Jakarta, Gizmologi – Gubernur Bank Indonesia (BI) Perry Warjiyo menyebutkan jika 10,4 juta merchant atau pedagang sudah menggunakan Quick Response Code Indonesian Standard (QRIS). Angka pengguna QRIS ini tumbuh 120,22 persen dibanding periode tahun sebelumnya.

“Angka tersebut tumbuh 120,22 persen dibandingkan pertengahan September 2020 (year-on-year/yoy),” kata Perry usai mengumumkan Hasil Rapat Dewan Gubernur Bulan September 2021, Selasa (21/9/2021).

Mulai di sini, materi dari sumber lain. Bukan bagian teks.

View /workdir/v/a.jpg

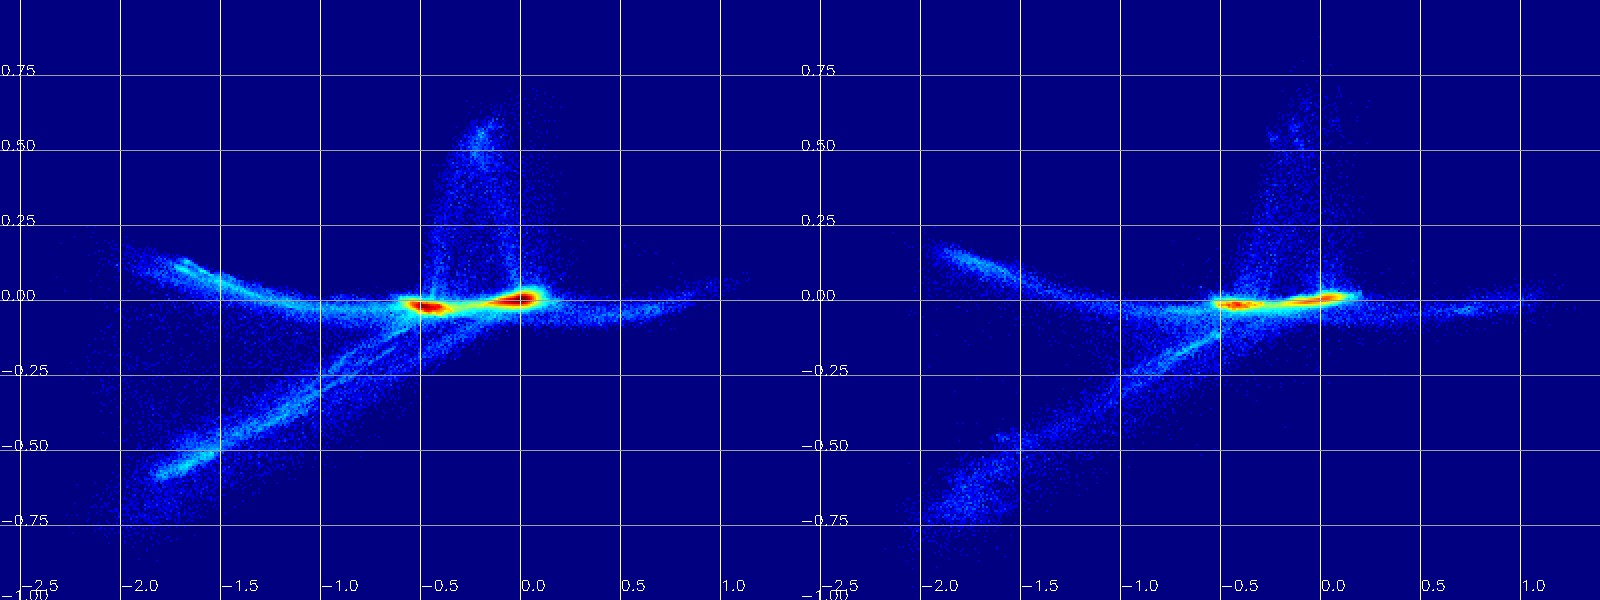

Perry menjelaskan, pihaknya terus mendorong akselerasi perluasan merchant QRIS, khususnya di pasar, pusat perbelanjaan, dan tempat ibadah. Hal tersebut merupakan salah satu langkah meningkatkan integrasi ekosistem ekonomi dan keuangan digital, sekaligus mendukung protokol kesehatan.

Perry menuturkan transaksi ekonomi dan keuangan digital pada Agustus 2021 memang terus meningkat, sejalan dengan akseptasi dan preferensi masyarakat untuk berbelanja daring, perluasan pembayaran digital, dan akselerasi digital banking.

“BI terus memperkuat integrasi ekosistem ekonomi keuangan digital (EKD) melalui penguatan kebijakan sistem pembayaran,” ucap dia.

Selain itu, ia menegaskan pihaknya terus memperkuat koordinasi kebijakan dengan otoritas terkait dalam mengakselerasi transaksi keuangan dan ekonomi digital. BI mengatakan bahwa jumlah pengguna QRIS didominasi oleh pelaku Usaha Mikro, Kecil, dan Menengah (UMKM).

QRIS sendiri merupakan inisiatif Bank Indonesia untuk mempercepat digitalisasi retail payment. Selain itu teknologi ini juga mempermudah pembayaran belanja ritel secara langsung dan membantu pelaku usaha mencatat berapa banyak dagangan yang terjual.